A force-of-nature running back at the height of his powers is still unlike anything else in football. The most recent example that comes to mind is Adrian Peterson ripping off an 82-yard touchdown in St. Louis the year he won the MVP. While watching it happen, I couldn’t do anything but laugh. He put his foot into the ground, shredded through a couple of arm tackles, and game over.

The majority of NFL running backs can essentially be interchanged with each other — their success or failure depends on the offensive line in front of them. Of all the running backs I’ve watched, only a handful ever truly became appointment television, their every carry worth watching because there was just no telling what could happen. At his best, Peterson fits that description. LaDainian Tomlinson did. Marshall Faulk could be that in his own way, and Marshawn Lynch can, too.

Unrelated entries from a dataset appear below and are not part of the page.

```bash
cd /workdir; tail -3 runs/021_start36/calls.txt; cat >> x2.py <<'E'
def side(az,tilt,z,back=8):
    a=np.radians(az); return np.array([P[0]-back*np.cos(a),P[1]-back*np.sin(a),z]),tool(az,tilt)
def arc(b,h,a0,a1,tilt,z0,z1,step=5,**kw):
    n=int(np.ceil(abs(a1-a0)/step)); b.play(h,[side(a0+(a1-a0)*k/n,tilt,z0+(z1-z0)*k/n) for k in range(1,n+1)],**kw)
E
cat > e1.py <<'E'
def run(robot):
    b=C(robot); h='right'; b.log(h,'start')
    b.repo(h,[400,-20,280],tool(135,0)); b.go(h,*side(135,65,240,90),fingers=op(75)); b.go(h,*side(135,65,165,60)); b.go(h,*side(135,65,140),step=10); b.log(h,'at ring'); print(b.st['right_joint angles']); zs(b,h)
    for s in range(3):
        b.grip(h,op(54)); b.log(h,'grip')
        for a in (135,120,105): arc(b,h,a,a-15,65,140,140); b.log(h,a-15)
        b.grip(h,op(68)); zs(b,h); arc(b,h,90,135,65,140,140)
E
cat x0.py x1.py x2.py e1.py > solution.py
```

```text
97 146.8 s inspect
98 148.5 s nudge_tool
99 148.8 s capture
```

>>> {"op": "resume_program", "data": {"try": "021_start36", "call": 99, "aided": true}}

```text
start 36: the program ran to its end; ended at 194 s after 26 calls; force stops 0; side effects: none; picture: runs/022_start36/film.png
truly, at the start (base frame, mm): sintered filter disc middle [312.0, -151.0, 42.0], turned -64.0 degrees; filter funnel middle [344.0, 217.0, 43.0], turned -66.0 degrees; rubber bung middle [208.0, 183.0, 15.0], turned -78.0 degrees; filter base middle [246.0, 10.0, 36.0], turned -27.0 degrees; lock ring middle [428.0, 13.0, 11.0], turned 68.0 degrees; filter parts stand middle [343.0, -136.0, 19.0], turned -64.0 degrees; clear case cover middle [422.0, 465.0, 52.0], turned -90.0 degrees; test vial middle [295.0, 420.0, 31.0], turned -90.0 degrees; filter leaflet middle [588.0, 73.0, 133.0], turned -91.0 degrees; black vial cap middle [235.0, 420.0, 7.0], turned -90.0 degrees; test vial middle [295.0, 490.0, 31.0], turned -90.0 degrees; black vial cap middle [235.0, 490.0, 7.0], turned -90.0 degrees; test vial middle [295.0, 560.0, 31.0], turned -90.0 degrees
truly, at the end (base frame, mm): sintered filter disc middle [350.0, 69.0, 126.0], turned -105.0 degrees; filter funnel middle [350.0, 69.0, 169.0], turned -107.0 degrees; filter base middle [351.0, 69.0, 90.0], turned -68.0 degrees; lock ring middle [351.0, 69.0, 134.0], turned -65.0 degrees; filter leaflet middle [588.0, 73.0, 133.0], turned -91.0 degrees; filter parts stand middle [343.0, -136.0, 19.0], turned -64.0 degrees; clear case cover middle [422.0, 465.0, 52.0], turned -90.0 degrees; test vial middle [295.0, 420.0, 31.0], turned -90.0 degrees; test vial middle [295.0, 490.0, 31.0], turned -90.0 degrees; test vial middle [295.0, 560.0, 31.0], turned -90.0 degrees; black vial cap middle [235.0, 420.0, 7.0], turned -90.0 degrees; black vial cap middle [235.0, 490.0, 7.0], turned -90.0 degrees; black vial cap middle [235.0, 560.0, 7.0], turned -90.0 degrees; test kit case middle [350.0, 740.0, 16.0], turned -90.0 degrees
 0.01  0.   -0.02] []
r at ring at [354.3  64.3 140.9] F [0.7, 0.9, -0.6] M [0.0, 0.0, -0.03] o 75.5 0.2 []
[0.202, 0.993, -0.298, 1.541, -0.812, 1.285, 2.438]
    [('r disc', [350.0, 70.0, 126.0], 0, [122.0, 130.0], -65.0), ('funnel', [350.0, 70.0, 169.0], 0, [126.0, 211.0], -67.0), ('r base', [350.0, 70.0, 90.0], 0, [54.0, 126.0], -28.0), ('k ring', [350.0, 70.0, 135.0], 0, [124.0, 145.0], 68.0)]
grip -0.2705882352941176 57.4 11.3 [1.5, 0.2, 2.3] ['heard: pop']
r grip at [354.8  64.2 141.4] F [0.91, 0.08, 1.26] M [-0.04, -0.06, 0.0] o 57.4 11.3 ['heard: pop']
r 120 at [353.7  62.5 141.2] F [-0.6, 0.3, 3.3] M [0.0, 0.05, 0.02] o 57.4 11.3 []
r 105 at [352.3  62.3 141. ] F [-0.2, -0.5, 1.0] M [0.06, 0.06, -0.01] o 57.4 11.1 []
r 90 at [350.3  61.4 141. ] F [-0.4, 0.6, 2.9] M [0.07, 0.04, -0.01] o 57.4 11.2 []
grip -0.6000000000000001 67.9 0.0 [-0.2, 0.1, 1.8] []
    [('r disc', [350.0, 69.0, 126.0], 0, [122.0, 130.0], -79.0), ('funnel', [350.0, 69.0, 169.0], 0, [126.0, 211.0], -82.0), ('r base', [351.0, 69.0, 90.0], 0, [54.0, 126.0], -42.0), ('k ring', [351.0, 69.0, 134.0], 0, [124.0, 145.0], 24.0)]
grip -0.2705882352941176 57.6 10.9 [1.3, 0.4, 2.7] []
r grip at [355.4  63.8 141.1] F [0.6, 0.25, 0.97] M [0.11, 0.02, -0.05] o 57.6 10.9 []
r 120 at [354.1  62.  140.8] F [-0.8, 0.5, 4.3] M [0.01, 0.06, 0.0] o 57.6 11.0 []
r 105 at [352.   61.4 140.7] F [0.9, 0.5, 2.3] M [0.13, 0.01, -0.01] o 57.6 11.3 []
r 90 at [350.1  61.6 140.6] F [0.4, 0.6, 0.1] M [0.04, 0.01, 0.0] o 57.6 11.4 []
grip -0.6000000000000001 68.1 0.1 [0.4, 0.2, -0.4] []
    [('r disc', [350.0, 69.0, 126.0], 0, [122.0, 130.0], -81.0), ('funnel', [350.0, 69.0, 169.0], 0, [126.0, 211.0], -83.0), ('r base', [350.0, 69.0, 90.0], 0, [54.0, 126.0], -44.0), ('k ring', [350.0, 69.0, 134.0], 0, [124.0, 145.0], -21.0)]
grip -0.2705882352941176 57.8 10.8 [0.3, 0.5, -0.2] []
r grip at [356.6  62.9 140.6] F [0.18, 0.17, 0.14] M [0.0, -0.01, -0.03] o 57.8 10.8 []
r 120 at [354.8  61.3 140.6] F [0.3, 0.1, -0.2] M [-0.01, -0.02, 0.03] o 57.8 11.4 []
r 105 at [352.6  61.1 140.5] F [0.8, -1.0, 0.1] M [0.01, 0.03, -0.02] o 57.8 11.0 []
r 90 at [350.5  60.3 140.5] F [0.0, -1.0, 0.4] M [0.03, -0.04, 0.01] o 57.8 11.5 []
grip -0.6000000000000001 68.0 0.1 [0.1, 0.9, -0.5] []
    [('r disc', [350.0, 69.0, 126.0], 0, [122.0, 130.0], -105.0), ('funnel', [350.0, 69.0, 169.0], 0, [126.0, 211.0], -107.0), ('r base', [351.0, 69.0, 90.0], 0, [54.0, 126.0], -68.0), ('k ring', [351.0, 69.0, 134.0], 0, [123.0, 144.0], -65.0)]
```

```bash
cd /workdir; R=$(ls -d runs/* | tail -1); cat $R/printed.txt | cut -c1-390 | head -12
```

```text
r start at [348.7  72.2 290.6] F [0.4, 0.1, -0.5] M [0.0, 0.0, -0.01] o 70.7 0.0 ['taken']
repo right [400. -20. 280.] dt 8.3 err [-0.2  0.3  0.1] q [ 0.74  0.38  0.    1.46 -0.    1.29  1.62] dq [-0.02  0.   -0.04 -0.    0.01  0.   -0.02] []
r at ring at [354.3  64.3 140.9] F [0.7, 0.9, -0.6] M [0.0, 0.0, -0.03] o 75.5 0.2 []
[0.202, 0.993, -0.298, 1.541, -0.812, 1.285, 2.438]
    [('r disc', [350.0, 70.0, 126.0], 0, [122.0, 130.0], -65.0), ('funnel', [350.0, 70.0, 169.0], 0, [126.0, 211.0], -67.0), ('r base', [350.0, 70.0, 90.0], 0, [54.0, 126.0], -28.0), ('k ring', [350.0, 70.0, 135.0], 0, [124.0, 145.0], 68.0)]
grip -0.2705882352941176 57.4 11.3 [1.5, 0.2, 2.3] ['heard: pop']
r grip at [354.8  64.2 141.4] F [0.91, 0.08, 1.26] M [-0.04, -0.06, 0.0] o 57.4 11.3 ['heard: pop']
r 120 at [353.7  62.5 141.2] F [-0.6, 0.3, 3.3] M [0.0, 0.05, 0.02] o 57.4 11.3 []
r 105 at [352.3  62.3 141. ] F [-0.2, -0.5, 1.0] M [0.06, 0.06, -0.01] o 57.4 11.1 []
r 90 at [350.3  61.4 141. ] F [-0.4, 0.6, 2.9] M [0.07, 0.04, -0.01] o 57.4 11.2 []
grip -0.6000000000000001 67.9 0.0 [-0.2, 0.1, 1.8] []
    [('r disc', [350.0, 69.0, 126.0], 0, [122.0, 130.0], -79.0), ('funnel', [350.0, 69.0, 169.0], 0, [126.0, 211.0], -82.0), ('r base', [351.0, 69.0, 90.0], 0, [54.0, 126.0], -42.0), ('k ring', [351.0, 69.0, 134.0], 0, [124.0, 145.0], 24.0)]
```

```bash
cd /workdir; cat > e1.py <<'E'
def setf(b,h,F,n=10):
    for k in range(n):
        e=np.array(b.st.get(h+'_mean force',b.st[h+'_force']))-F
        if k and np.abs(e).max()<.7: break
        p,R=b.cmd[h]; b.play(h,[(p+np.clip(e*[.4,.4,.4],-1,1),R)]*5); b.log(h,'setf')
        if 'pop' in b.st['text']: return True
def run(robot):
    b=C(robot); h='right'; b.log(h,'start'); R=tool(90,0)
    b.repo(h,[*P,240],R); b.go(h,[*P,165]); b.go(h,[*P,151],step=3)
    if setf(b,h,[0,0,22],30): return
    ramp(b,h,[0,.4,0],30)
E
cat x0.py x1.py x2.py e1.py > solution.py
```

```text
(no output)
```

I don’t know if Gurley will ever get there, but if the flashes we saw in college are any indication, he has a chance to come close. He’s a 225-pound terror who’s just as happy to put you into the ground as he is to outrun you. When it comes to raw talent, this dude is scary as hell. After all, running backs coming off a torn ACL don’t get drafted 10th overall unless they’re special.

As a rule of thumb: If the word “special” can reasonably be used to describe a football player, we want him on this fantasy team.